5. The method of claim 1, wherein said microorganism encoding 2-ketogluconate dehydrogenase is a transformed microorganism.

6. The method of claim 5, wherein said wherein said transformed microorganism is a bacterium or fungus.

7. The method of claim 5, wherein said transformed microorganism is selected from a genus of the group of Pantoea, Escherichia, Bacillus, Lactobacillus, Xanthomonas, Brevibacterium, Bifidobacterium, Streptococcus, Leuconostoc and Saccharomyces.

8. The method of claim 7, wherein said transformed microorganism is selected form the group of P. citrea, E. coli, B. subtilis, L. lactis, S. cerevesiae, and mutants, varieties and strains thereof.

9. The method of claim 1, wherein said culturing of said microorganism is under aerobic conditions, in liquid culture medium comprising physiologically acceptable amounts of organic and inorganic nutrients essential for growth of said microorganism, and at physiologically acceptable pH and temperature for a period of time sufficient to produce said ascorbic acid in a culture system selected from the group of batch culture, continuous culture, fixed bed culture, and any combinations thereof.

10. The method of claim 9, wherein said culture medium comprises glucose as a carbon source.

11. The method of claim 9, wherein said temperature is from about 20 to about 37° C., and said pH is from about 3 to about 10.

12. A method of producing ascorbic acid comprising the steps of:

transforming host cells with an expression vector containing DNA encoding 2-ketogluconate dehydogenase;

culturing said transformed host cells; and

recovering ascorbic acid.

13. The method of claim 12, wherein said transformed host cells are a microorganism selected from a genus of the group of Pantoea, Escherichia, Bacillus, Lactobacillus, Xanthomonas, Brevibacterium, Bifidobacterium, Streptococcus, Leuconostoc and Saccharomyces.

14. The method of claim 12, wherein said transformed host cells are selected from the group of bacteria and fungi, and said culturing is under aerobic batch, continuous, or fixed bed culture conditions in a liquid medium.

15. The method of claim 12, wherein said transformed host cells are a microorganism selected from the group of P. citrea, E. coli, B. subtilis, L. lactis, X. campestris, S. lactis, S. cerevesiae, and mutants, varieties and strains thereof.

16. The method of claim 12, wherein said transformed host cells are a microorganism, said culturing is aerobic; in a system selected from the group of batch culture, continuous culture, fixed bed culture and any combinations thereof; in a liquid culture medium comprising physiologically acceptable amounts of organic and inorganic nutrients essential for growth of said microorganism; and said culturing is at physiologically acceptable pH and temperature for a period of time sufficient to produce said ascorbic acid.

17. The method of claim 16, wherein said culture medium comprises glucose as a carbon source.

18. The method of claim 16, wherein said temperature is from about 20 to about 37° C. and said pH is from about 3 to about 10.

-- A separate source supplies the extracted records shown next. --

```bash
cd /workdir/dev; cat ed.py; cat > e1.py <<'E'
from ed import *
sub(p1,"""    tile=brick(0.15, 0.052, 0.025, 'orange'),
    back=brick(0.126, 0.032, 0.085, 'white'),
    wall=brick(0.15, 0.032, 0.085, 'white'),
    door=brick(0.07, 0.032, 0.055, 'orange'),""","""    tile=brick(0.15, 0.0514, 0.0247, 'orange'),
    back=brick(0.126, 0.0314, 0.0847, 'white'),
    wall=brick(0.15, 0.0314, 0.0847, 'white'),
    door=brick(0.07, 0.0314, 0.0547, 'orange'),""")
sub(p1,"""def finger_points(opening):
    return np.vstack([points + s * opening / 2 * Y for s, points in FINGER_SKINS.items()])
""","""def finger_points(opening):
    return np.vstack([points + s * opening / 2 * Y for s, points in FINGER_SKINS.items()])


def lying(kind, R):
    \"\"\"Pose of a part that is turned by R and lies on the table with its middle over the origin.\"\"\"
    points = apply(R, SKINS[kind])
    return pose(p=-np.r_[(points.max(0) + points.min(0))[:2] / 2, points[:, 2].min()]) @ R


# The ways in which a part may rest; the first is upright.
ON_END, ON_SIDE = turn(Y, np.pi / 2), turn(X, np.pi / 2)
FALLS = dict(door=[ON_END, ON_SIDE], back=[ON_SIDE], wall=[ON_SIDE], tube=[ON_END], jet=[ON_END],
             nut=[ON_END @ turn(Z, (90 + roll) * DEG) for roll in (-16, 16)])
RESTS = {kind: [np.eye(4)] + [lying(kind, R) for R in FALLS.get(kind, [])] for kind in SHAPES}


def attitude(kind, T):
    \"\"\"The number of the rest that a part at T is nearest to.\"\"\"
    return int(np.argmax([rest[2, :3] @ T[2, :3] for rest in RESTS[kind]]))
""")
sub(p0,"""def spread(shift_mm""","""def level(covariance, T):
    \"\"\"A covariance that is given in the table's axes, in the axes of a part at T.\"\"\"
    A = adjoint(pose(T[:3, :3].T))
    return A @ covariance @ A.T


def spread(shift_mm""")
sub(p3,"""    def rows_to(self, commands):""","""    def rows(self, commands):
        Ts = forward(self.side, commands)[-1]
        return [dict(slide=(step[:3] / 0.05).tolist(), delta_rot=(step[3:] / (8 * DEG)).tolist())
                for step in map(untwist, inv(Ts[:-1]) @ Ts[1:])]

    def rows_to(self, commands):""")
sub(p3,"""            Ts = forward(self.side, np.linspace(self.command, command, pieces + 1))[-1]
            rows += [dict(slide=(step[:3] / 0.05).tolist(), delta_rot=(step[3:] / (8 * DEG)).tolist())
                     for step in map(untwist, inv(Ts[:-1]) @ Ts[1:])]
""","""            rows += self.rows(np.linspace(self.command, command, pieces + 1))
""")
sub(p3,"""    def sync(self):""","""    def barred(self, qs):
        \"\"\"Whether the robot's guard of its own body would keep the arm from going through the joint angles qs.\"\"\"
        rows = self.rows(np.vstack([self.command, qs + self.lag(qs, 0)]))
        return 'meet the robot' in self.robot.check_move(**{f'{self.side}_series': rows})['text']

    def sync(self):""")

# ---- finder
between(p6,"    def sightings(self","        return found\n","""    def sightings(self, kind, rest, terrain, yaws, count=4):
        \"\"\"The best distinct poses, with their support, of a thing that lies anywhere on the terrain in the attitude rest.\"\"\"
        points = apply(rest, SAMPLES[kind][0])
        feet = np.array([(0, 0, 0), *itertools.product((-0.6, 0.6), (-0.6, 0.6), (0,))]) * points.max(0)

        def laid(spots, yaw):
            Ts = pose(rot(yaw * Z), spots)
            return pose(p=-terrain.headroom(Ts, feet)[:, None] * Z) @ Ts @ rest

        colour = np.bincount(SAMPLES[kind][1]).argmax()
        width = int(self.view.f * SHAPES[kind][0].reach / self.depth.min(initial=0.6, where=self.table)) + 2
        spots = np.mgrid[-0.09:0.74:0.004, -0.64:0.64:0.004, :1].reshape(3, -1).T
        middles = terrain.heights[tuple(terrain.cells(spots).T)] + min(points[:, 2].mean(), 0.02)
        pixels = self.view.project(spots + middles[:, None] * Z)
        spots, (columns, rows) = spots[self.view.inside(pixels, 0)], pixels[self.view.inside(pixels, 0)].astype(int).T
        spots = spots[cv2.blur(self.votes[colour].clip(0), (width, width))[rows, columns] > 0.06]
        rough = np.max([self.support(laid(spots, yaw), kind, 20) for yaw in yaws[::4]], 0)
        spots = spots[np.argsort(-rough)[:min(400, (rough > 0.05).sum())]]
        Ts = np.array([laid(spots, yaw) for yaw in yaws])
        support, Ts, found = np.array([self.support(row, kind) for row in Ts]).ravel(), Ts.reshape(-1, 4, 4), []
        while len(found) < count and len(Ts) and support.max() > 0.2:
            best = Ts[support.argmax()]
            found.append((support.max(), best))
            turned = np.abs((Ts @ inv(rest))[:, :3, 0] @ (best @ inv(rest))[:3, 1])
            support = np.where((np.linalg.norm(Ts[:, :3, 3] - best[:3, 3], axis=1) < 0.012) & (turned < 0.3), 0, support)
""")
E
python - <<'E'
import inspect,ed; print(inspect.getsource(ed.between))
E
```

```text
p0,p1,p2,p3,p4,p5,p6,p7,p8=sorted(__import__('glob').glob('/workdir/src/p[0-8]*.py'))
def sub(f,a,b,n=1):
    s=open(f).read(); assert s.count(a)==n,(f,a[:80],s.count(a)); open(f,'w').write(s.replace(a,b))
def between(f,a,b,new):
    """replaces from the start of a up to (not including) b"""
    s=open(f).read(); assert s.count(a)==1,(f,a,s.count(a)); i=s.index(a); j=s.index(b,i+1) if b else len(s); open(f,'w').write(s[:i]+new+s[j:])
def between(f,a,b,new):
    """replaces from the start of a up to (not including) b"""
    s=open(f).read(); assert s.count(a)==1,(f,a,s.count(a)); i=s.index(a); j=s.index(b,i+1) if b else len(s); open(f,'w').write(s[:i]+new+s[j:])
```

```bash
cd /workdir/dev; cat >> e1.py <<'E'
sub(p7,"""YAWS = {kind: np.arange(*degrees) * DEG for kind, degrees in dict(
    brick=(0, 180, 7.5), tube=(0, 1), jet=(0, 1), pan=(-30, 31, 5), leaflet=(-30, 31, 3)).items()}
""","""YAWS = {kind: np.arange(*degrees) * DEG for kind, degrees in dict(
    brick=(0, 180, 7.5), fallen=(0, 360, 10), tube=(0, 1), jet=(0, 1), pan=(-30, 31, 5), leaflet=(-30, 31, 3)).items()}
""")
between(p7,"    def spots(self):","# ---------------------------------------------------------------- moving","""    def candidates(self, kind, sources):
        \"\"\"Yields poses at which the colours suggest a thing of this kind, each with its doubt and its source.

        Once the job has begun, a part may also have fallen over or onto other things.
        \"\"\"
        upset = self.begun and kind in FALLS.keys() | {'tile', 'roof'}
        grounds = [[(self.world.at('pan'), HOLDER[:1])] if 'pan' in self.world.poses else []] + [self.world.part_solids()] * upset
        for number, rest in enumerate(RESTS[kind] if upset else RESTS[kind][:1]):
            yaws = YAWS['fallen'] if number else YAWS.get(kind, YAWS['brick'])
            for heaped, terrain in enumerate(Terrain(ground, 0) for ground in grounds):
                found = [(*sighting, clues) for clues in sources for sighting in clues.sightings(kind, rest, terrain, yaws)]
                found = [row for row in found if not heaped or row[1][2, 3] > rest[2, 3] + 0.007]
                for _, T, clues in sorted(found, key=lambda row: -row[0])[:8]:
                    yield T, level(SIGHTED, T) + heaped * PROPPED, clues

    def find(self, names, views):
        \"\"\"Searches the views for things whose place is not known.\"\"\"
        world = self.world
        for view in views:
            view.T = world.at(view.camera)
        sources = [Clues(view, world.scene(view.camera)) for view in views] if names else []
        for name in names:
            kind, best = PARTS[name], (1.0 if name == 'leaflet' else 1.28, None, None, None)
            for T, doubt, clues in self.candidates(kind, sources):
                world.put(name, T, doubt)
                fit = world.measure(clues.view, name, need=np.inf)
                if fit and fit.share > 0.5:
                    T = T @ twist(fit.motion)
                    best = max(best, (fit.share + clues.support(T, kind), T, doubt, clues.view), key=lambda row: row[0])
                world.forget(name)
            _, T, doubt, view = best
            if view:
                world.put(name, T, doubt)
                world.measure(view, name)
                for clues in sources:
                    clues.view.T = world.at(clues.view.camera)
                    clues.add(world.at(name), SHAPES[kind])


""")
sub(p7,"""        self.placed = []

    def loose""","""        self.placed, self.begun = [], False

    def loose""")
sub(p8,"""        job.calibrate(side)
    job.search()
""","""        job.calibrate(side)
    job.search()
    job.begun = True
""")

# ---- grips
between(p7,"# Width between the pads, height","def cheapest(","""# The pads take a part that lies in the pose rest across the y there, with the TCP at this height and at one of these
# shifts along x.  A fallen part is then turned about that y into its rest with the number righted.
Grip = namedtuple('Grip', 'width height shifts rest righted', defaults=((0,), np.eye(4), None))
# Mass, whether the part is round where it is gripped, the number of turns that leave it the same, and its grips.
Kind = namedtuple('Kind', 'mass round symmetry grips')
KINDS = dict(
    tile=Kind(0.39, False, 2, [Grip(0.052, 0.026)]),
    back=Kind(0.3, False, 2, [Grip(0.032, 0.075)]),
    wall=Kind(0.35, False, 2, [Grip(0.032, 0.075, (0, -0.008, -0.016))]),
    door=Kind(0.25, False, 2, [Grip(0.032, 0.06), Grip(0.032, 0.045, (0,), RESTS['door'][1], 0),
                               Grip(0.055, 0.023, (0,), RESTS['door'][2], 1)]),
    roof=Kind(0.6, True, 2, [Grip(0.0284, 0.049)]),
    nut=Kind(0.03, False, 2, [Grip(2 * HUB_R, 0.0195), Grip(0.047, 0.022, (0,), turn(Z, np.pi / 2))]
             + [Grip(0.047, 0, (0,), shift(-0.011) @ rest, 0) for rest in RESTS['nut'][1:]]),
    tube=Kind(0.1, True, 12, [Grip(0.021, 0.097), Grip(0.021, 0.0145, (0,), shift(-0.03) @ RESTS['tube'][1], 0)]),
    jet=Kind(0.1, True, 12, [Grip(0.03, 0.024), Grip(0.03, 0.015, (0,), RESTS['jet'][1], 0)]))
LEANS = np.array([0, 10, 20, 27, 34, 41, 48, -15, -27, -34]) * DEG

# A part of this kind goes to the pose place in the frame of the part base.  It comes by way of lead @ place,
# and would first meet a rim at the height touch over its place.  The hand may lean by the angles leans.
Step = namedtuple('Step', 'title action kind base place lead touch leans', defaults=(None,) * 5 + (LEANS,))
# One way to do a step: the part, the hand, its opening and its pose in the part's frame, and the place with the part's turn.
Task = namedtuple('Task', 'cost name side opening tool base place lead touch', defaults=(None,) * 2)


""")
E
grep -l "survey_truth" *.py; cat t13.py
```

19. A recombinant microorganism for producing ascorbic acid, said microorganism prepared by a process comprising the steps of:

selecting a microorganism from genera of the group of Pantoea, Escherichia, Bacillus, Xanthomonas, Brevibacterium, Bifidobacterium, Leuconostoc, Streptococcus, Lactobacillus, and Saccharomyces;

transforming said microorganism with an expression vector containing DNA encoding 2-ketogluconate dehydrogenase, wherein said transformed microorganism is capable of expressing 2-ketogluconate dehydrogenase and producing ascorbic acid.

20. A microorganism according to claim 19, wherein said microorganism is selected form the group of Pantoea citrea, Escherichia coli, Bacillus subtilis, Lactobacillus lactis, Lactobacillus delbruckii, Streptococcus lactis, Saccharomyces cerevesiae, and mutants, varieties and strains thereof.